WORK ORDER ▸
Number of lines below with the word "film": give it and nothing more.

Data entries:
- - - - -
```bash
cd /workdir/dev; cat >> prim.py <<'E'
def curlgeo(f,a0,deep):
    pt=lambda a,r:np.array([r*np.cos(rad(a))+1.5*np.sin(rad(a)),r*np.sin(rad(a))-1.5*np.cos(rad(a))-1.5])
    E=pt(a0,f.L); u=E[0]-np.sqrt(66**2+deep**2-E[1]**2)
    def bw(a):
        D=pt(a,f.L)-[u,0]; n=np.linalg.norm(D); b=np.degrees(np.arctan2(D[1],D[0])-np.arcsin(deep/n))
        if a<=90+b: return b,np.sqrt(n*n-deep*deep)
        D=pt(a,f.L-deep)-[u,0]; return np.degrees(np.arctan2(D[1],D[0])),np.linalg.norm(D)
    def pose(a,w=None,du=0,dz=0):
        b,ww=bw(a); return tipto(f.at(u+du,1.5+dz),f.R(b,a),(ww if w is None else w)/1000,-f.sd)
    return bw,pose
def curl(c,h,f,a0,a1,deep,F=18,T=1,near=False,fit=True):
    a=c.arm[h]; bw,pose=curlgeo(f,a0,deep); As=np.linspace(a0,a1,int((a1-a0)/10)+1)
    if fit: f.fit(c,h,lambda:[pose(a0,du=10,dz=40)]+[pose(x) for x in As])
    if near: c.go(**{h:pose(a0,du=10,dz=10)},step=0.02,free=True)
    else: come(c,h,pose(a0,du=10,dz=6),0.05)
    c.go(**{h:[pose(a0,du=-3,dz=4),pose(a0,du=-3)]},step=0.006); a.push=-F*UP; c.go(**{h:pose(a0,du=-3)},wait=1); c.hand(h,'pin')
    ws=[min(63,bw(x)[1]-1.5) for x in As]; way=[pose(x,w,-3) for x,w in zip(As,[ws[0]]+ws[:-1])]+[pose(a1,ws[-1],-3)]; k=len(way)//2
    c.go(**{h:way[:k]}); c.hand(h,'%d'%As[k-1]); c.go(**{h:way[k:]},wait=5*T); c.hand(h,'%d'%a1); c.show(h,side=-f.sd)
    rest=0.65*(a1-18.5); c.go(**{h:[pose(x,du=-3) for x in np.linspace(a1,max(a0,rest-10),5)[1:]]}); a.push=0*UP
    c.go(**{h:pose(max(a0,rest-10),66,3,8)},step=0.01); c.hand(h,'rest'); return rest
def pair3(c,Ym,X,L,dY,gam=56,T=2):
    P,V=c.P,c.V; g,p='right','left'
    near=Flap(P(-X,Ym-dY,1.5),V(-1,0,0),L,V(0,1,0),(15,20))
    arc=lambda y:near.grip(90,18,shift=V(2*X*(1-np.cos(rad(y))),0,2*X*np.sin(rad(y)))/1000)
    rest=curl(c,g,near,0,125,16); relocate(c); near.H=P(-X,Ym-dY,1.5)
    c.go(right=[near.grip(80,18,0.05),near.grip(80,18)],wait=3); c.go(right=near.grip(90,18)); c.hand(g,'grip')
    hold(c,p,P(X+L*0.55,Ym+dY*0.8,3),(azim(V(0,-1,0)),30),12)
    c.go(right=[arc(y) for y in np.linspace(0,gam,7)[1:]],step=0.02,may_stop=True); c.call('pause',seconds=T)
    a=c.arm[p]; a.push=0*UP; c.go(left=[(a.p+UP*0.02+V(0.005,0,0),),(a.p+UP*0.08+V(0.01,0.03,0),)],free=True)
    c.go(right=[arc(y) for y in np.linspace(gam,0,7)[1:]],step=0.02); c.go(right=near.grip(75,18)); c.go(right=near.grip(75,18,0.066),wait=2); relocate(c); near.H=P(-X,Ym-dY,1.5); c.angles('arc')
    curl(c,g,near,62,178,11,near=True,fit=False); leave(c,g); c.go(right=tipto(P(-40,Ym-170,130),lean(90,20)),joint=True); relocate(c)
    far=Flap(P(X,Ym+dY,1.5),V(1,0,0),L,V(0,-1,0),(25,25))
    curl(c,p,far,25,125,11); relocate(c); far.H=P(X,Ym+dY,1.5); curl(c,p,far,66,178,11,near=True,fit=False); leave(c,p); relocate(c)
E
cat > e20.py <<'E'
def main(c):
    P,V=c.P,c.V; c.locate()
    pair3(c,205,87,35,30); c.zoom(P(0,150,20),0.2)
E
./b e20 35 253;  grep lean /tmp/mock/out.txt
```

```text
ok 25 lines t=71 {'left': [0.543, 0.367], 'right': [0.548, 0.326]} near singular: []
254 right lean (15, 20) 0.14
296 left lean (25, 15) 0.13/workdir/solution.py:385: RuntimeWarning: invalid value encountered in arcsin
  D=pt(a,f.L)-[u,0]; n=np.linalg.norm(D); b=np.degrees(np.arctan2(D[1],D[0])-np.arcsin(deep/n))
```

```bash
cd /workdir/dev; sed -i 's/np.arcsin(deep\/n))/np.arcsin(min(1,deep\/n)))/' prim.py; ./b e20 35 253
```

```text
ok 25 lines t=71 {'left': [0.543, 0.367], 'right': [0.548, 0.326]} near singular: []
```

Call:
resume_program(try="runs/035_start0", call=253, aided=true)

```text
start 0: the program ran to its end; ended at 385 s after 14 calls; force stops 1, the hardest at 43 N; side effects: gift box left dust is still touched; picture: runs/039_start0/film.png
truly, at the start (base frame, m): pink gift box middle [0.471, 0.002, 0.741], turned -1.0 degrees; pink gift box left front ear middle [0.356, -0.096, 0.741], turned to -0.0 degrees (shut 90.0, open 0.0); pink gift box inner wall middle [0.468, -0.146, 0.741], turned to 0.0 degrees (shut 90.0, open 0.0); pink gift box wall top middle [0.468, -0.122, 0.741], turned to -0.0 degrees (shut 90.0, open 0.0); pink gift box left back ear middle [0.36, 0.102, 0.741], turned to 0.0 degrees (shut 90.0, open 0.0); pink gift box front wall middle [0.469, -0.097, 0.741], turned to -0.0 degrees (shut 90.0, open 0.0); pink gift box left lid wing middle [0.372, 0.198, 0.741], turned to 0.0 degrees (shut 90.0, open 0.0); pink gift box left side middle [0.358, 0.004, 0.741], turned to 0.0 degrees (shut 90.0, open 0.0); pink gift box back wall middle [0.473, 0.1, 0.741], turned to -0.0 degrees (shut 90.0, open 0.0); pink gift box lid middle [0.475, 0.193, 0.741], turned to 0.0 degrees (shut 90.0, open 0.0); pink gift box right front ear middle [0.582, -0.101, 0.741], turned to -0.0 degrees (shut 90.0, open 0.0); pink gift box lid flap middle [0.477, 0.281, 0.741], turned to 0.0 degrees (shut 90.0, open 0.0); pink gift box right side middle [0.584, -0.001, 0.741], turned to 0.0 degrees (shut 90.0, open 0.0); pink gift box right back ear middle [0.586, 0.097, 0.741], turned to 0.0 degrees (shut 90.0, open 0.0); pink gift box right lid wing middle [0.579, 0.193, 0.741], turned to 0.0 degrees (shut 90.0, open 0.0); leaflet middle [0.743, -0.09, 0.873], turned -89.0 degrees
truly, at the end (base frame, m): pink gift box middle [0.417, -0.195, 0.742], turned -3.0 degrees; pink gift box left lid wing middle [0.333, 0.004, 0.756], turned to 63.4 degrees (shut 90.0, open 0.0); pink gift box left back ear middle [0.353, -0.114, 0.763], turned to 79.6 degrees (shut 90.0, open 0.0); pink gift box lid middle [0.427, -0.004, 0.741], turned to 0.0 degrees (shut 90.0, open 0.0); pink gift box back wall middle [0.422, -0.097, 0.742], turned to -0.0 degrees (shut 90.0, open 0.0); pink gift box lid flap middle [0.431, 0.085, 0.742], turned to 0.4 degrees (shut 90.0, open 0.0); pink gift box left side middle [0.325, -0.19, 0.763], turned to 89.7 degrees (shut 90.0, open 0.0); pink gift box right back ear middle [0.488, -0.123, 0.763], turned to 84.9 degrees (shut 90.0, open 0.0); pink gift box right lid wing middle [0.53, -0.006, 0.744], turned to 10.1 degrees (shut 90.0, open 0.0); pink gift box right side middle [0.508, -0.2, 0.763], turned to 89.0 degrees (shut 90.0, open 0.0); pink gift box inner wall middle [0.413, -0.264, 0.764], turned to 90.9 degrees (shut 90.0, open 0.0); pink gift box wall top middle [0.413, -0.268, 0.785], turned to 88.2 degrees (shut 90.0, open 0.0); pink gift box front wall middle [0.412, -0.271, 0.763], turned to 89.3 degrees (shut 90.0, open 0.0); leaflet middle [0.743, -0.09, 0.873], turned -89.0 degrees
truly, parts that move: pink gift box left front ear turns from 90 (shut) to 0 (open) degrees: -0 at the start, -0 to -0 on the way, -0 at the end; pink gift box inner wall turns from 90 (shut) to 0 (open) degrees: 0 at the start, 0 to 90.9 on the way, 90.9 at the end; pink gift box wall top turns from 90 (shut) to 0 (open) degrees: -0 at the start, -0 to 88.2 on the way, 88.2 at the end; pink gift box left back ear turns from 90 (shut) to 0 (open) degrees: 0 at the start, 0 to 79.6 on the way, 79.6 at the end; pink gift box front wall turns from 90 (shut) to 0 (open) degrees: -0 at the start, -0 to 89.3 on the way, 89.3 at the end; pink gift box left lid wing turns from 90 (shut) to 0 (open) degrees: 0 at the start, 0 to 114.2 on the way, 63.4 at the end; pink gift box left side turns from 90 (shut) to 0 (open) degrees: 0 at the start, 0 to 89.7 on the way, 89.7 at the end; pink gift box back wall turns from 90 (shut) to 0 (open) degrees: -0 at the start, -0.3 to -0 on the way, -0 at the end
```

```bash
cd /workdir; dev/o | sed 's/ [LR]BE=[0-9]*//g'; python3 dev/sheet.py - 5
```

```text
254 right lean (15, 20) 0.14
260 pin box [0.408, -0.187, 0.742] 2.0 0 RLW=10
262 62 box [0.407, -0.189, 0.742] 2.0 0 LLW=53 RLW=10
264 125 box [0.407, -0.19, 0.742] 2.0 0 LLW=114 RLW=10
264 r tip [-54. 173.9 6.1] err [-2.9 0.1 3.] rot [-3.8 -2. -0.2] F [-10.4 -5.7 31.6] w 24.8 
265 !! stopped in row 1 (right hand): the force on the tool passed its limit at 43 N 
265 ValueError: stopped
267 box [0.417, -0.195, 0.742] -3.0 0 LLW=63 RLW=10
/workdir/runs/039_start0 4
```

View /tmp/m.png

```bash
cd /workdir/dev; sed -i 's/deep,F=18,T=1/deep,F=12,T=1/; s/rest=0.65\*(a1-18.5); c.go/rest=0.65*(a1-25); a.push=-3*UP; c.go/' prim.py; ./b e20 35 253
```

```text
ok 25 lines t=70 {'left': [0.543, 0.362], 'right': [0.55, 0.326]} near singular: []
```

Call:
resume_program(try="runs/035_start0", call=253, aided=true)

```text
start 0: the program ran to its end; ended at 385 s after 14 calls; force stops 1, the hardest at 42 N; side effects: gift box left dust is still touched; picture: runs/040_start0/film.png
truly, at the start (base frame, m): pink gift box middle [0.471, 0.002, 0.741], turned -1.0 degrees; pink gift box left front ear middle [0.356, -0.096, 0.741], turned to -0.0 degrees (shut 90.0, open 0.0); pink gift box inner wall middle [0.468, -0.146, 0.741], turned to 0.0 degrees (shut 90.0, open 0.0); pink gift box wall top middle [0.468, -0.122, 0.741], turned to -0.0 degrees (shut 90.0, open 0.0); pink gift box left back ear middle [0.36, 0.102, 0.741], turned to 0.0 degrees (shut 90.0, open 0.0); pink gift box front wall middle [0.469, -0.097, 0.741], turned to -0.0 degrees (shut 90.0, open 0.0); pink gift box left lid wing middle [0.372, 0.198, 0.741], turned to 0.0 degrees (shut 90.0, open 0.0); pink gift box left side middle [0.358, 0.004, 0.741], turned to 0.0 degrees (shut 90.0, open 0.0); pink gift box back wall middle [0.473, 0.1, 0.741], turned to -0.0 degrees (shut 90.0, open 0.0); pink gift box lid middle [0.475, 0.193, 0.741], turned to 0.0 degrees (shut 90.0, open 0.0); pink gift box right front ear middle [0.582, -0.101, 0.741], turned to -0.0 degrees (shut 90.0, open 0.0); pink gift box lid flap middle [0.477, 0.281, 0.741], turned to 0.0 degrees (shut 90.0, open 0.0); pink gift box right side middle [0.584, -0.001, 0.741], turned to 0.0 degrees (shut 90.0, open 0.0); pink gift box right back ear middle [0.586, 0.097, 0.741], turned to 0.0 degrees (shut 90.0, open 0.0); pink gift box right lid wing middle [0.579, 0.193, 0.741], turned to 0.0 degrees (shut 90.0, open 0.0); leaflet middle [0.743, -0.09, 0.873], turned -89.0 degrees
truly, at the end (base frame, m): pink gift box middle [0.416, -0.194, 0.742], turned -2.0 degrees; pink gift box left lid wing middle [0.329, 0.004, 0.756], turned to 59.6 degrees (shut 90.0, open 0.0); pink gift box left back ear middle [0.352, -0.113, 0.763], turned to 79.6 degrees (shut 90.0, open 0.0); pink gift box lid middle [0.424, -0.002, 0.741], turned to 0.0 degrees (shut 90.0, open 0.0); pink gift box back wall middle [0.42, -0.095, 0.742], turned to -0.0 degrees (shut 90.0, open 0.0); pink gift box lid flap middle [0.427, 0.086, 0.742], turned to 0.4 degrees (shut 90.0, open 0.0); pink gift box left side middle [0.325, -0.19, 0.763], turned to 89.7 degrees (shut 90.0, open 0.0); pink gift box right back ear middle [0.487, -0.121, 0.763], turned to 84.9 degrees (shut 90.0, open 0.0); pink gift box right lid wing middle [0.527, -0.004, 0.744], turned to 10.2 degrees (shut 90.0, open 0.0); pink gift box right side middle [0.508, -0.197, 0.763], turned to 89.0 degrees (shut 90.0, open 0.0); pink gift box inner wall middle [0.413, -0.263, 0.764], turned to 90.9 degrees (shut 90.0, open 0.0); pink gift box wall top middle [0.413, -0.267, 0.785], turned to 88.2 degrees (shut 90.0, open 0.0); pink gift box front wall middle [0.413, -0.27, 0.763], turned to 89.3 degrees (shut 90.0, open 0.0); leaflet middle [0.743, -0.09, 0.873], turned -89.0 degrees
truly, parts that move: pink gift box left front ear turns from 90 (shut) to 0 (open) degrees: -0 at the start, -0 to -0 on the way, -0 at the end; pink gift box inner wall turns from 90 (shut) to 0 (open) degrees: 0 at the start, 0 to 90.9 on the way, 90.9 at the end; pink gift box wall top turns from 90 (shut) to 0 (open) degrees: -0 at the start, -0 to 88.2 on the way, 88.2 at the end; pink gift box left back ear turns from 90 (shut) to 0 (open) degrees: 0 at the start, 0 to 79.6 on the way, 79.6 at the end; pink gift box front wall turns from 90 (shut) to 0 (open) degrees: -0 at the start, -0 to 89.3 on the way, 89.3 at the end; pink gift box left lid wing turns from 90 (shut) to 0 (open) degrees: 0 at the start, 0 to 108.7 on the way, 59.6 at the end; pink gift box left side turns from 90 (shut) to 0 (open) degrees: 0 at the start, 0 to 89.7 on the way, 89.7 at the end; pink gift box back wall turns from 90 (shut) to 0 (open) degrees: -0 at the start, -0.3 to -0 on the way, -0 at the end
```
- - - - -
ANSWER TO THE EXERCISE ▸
2